By Rahim Lakhani, Editor Published Last reviewed

Quick answer: California has three viable 24-hour notary options. After-hours mobile notaries can be at your door in 1-3 hours and run $150-$350 between 8 PM and 6 AM. Remote online notarization (RON) works 24/7 with notaries on standby for $25-$75 per session. Hospital and jail bedside notaries run $150-$400 depending on facility access and urgency. Walk-in 24-hour notarization is rare in California — there is no nationwide chain that staffs notaries overnight.

Why True “24-Hour” Notarization Means Mobile or Online

California Government Code §8211 caps the per-signature notary fee at $15 statewide. That cap doesn’t change at 2 AM — but the travel and convenience fee a mobile notary charges absolutely does. Late-night, overnight, and holiday work in California typically runs 2-3x standard daytime mobile pricing because the available pool of notaries shrinks dramatically after business hours.

If you need notarization right now and it’s after 6 PM, before 8 AM, or on a Sunday or holiday, your three real options are:

  1. After-hours mobile notary — physical visit, premium pricing
  2. Remote online notarization (RON) — video call, 24/7, lowest cost
  3. Bedside/facility notary — hospital, nursing home, jail, hospice

Every other “24/7 notary” you see advertised in California is one of these three with marketing wrapped around it.

Option 1: After-Hours Mobile Notary (1-3 Hours, $150-$350)

Cost: $150-$350 total ($15/sig statutory + $135-$335 travel/after-hours premium) Response time: 1-3 hours in major California metros; 3-6 hours in rural areas

Late-night mobile notaries are how most legitimate after-hours notarizations happen in California. The notary drives to your location, identifies you, witnesses the signature, and seals the document — same procedure as a daytime visit, just with a higher travel/convenience fee.

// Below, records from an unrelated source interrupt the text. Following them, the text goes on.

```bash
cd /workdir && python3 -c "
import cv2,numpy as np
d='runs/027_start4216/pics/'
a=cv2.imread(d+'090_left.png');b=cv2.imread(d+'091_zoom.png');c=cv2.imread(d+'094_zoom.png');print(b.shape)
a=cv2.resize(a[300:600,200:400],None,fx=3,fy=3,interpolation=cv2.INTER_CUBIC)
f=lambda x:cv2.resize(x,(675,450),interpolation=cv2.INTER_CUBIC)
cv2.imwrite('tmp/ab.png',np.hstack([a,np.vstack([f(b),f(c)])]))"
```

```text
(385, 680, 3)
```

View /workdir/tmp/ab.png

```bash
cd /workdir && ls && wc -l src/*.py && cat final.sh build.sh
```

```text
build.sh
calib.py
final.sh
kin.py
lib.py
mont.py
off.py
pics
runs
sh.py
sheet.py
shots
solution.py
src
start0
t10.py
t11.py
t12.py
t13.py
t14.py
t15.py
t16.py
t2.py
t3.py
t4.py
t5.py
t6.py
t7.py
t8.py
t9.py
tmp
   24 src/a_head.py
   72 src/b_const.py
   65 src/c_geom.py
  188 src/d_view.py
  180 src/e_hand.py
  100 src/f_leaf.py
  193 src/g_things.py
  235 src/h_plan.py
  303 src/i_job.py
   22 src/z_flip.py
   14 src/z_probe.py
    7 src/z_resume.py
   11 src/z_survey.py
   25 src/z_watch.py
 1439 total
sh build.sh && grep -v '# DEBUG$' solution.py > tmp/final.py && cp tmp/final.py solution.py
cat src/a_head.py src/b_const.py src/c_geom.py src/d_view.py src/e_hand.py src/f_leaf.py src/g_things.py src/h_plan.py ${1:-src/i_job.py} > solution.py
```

When after-hours mobile is the right call:

  • An elderly parent in a hospice or nursing home needs to sign a POA tonight
  • A real-estate funding signature was missed and the deal closes tomorrow morning
  • You need a notarized affidavit before a court hearing the next morning
  • A signer is leaving the country in the morning and the document must be notarized first
  • A signer is in detention and the facility allows attorney/notary visits during specific evening hours

Premium pricing tiers in California (typical):

Time windowStandard 1-sig visitMulti-sig or distance > 25 mi
6 PM - 9 PM weekday$100-$175$150-$250
9 PM - 12 AM$150-$250$200-$325
12 AM - 6 AM$200-$350$275-$450
Holiday (Christmas, NYE, July 4)$250-$450$325-$550

Confirm cost in writing before the notary leaves their house — California’s $15-per-signature cap is statutory, but travel and convenience fees are between you and the notary and are not regulated.

Option 2: Remote Online Notarization (15-30 Min, 24/7, $25-$75)

Cost: $25-$75 per session ($25 first signature, $10-$15 each additional on most platforms) Response time: Immediate — notaries are on standby 24/7

Remote online notarization (RON) is the cheapest and fastest 24-hour option in California. Under Senate Bill 696 (effective January 1, 2024), out-of-state notaries can notarize California documents over video call. The notary is commissioned in a RON-authorized state (Florida, Virginia, Texas, Nevada) — they are not a California notary, but the notarization is legally valid for California-bound documents.

When RON works at 2 AM in California:

  • Power of attorney (most types — confirm with the receiving institution)
  • Affidavits, declarations, sworn statements
  • Business documents (corporate resolutions, contract acknowledgments, NDAs)
  • Most loan documents (with lender approval — call your lender first)
  • Permission letters, travel consent, custody affidavits

When RON does NOT work — even at 2 AM in California:

  • California real estate deeds in counties that have not opted in (most still require in-person)
  • California wills (state requires two physically-present witnesses — a notary alone is insufficient)
  • Documents an institution explicitly requires in-person (some banks, most courts for self-represented filings)
  • Signers without a phone, tablet, or computer with camera and stable internet

For documents RON can handle, expect to be done in 15-30 minutes total. The notary platform handles ID verification (KBA + photo ID), connects you on video, watches you sign electronically, applies the digital seal, and emails you the notarized PDF. The session is recorded and stored for 7-10 years per California law.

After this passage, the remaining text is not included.